Following in the footsteps of Functionalists like Davis and Moore (1945), some people argue that without a small group of super-rich folks at the top of society no one will be around to be the first adopters of new technology, like expensive electric cars that are good for the environment (think Telsa Motors) or the big brick cell phones of the 1980s that cost a fortune. By purchasing these early, very expensive technologies the rich pave the way for later, much cheaper technology that the rest of us can afford, they argue.
How might a Conflict theorist respond to this argument?
Which side of this argument (conflict or functionalist) do you think makes the most sense and why?

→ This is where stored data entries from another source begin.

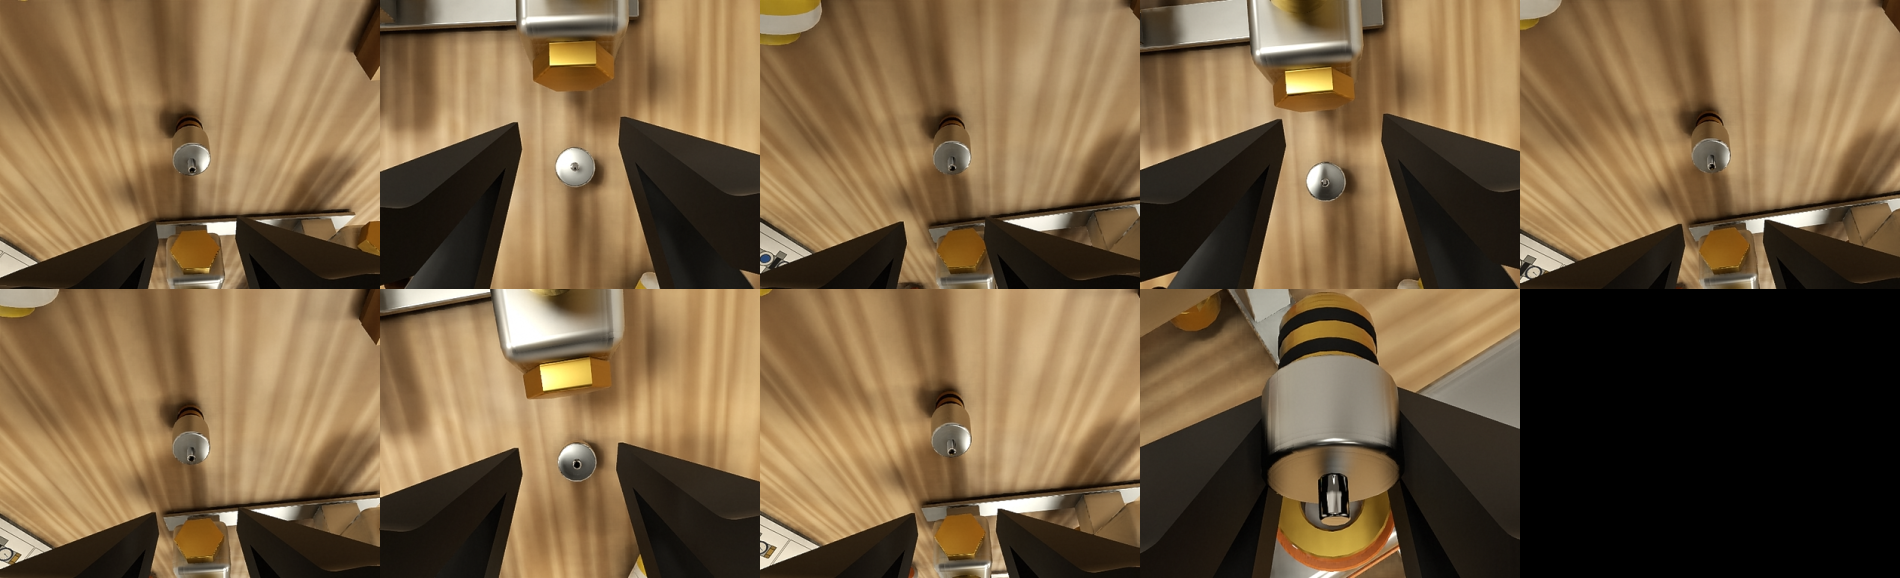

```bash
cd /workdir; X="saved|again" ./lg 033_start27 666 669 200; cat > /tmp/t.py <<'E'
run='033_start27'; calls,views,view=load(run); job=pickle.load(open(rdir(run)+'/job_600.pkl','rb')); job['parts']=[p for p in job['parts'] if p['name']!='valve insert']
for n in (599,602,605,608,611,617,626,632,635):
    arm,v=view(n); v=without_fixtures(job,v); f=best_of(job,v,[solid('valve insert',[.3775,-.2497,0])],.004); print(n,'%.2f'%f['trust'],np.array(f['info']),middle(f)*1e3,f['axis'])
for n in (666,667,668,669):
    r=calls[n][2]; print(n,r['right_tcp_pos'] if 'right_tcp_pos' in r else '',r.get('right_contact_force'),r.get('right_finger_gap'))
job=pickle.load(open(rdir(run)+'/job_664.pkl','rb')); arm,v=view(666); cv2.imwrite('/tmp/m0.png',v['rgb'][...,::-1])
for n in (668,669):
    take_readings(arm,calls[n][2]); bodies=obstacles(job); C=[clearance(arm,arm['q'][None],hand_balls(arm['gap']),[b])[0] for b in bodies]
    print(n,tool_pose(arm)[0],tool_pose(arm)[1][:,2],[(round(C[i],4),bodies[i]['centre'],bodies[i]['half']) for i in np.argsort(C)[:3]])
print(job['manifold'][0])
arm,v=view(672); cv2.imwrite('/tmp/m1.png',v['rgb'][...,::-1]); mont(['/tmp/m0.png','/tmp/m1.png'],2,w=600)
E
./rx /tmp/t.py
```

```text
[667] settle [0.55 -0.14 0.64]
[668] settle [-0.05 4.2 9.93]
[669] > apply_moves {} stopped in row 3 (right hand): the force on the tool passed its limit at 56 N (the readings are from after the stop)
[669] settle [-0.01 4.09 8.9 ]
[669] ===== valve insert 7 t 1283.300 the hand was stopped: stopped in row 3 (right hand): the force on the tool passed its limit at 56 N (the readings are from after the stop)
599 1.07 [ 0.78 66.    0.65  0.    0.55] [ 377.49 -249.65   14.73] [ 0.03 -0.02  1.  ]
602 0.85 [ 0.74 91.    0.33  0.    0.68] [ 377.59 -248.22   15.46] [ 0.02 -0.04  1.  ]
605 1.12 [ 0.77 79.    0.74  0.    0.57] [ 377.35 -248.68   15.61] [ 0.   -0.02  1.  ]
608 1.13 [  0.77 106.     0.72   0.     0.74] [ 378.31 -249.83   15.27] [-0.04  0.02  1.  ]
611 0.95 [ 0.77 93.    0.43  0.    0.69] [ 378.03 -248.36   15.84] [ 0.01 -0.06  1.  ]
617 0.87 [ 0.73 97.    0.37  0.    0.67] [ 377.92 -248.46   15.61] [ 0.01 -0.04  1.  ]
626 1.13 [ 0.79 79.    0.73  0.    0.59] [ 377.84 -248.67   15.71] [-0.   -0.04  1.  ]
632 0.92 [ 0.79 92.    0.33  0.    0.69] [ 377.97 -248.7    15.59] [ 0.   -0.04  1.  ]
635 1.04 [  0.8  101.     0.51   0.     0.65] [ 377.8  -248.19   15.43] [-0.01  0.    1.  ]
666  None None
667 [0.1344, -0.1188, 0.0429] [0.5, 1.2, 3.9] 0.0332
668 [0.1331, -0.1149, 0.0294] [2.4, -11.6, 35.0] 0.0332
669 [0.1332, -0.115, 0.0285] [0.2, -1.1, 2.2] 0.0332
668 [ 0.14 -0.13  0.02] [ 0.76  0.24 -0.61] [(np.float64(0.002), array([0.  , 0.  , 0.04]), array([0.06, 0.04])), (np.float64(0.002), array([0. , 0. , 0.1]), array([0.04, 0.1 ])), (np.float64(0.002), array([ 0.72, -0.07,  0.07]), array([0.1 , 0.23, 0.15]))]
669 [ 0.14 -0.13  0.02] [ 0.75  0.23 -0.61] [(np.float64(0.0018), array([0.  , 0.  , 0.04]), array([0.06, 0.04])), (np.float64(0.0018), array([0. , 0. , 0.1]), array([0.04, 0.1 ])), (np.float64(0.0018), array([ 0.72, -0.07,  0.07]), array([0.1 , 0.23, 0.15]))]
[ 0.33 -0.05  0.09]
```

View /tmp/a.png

Conflict theorists would focus on the reproduction of inequality
that differential access to the technologies between poor and rich
lead to. Conflict theorist might argue that these technologies
adopted and controlled by rich people were actually the creation of
labour provided by poor working class who were unable to afford the
products of their own labour.
I think the conflict response to the argument makes more sense
because technically, rich people didn't pave way for the inception
of cheaper technologies. It was the mass production as a result of
industrialization and technological expansion that made the new
technologies cheaper and affordable. This mass production was also
the twin result of machines and labour (invested by working poor
class).
Following in the footsteps of Functionalists like Davis and Moore (1945), some people argue that without...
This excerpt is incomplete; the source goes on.